Creamy Mexican Turkey Soup

This recipe has been featured in a post on The Recipe Girl blog: Leftover Turkey Recipes
This soup is gluten-free adaptable- see *tips below the recipe…

Creamy Mexican Turkey Soup

Yield: 6 servings

Prep Time:25 min

Cook Time:35 min

Ingredients:

1 Tablespoon canola or vegetable oil
1 large carrot, peeled and chopped
1 stalk celery, chopped
1 cup chopped yellow onion
2 cloves garlic, minced
3 cups chicken or turkey stock or broth
1 can diced green chilies, drained
2 cups 1% milk
1/4 cup all-purpose flour
1 teaspoon salt
1 teaspoon chili powder
1/2 teaspoon ground cumin
2 cups shredded turkey
3/4 cup corn, fresh or frozen
3 Tablespoons chopped fresh cilantro
1 cup grated Monterey Jack cheese

Directions:

1. In a large stockpot, heat oil over medium-high heat. Add vegetables and garlic and sauté for 5 minutes. Add broth and bring to a boil. Reduce heat to medium-low and simmer, covered, for about 10 minutes. Add chiles.

2. In a bowl, whisk together milk, flour, salt, chili powder and cumin. Increase heat to high and whisk milk mixture into soup. Stir until thick and bubbly, about five minutes. Reduce heat to low. Add turkey, corn, cilantro and cheese; stir until cheese is melted and soup is hot, 5 to 10 minutes.

Tips:

*If preparing this recipe as gluten-free, substitute another thickener in place of the all-purpose flour- cornstarch or tapioca flour work well.
*You could certainly substitute shredded chicken for the turkey.

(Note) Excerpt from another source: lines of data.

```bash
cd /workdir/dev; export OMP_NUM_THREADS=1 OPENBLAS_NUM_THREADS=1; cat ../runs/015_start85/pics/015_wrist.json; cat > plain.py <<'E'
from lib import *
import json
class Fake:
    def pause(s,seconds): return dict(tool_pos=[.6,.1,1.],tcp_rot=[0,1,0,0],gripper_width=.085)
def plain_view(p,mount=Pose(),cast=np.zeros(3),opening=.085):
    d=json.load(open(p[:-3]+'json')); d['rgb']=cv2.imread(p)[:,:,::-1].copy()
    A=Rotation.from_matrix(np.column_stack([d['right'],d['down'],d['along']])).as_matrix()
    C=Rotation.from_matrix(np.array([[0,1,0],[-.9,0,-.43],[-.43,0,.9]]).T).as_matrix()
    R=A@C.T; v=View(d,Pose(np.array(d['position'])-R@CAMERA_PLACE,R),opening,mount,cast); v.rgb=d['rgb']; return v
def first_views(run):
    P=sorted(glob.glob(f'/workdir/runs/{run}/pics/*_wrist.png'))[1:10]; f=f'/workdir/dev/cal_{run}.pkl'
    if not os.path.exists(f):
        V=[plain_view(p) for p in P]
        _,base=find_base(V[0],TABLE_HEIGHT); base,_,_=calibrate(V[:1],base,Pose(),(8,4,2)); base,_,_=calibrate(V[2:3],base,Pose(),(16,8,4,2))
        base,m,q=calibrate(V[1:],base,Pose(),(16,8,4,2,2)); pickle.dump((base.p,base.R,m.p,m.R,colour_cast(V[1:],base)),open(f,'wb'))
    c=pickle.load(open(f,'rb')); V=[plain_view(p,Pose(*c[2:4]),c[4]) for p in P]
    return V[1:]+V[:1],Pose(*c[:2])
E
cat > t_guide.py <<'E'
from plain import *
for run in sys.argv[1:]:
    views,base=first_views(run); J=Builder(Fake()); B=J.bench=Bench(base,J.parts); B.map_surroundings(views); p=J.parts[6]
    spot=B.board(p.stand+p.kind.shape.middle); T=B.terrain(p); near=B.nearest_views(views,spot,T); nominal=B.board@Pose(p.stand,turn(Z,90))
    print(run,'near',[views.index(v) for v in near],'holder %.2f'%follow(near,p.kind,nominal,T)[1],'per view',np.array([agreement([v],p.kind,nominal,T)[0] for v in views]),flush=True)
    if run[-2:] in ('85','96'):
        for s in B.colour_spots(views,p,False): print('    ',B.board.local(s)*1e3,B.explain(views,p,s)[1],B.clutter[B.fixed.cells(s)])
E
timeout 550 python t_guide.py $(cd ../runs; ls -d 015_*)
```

Source: RecipeGirl.com (via The Big Book of Soups and Casseroles)

You Might Also Like...
Lori Lange of Recipe Girl

Meet The Author: Lori Lange

Leave a Comment

Your email address will not be published. Required fields are marked *

Comments

  • Anne wrote:

    This soup is delicious, simple, and fresh. I use my leftover turkey from Thanksgiving. It’s seriously one of my favorite reasons for Thanksgiving Turkey. Thanks!

  • Jesse wrote:

    I only have 2% milk, will that work too? 

    • Lori Lange wrote:

      yes.

  • Cheryl wrote:

    Made this today. Added a drained tin of mixed beans. Also used cheddar cheese. Came out very well according to quality control engineers in my house!

  • Kerri wrote:

    One of my favorites. And yes, it freezes well. I freeze it every year. Thanks for the great recipe!

  • Valerie wrote:

    Just made the soup – it had a great flavor and was very easy to make. Will definitely make again – thanks!

  • Lynn W wrote:

    Thanks for a great treat! Such a nice variation from regular turkey soup. Do you know if it freezes well? Thanks for sharing. Even my meat and potatoes husband liked it!

    • Lori Lange wrote:

      I have not tried to freeze this one, so I’m not sure.

  • Erin wrote:

    This soup is seriously tasty!! Thanks so much for sharing.

  • Sharon wrote:

    We are dairy free. Any experience with milk substitutes?

    • Lori Lange wrote:

      Haven’t done so, but maybe try almond or coconut milk?

  • Kelaine wrote:

    Hi, I’m going to make this over the weekend, can’t wait! How good is the soup at being reheated? Also, I’ve got to plan a somewhat bigger lunch including the soup… can you recommend anything else to serve with it? thanks!!

    • Lori Lange wrote:

      Should be fine for re-heating. I always serve bread and salad w/ soup!

  • Woody wrote:

    Made it tonight, but I added diced peppers to the sauté mix, and homine when the turkey is added, a little coriander in the spice mix, and a dash of chipotle Tabasco at serving!
    The red pepper makes the initial sauté more like sofrito, which is the traditional Spanish “trinity!” Used in spanish cooking. The homine gives it a tortilla taste, coriander speaks for itself, and the chipotle Tabasco at serving( you could add one adobo chipotle during the simmer) adds the last needed punch!
    Use these additions and you’ll have the absolute best soup you’ve ever had!

  • JT Manuszak wrote:

    The print version of this recipe never says when to put the broth in. I had to come back to the website to find out I was supposed to have put it in after cooking the veggies for 5 minutes and THEN simmered for 10.

    • Lori Lange wrote:

      Step 1 says, “add broth and bring to a boil.”

  • Patty wrote:

    I’ve made this three times since Thanksgiving, and we love it!
    Can you tell me the calories in this please?
    Thank you!

  • Jennifer Olson wrote:

    We have made this for three years now – it is a post Turkey Day tradition in our house! I love your website!!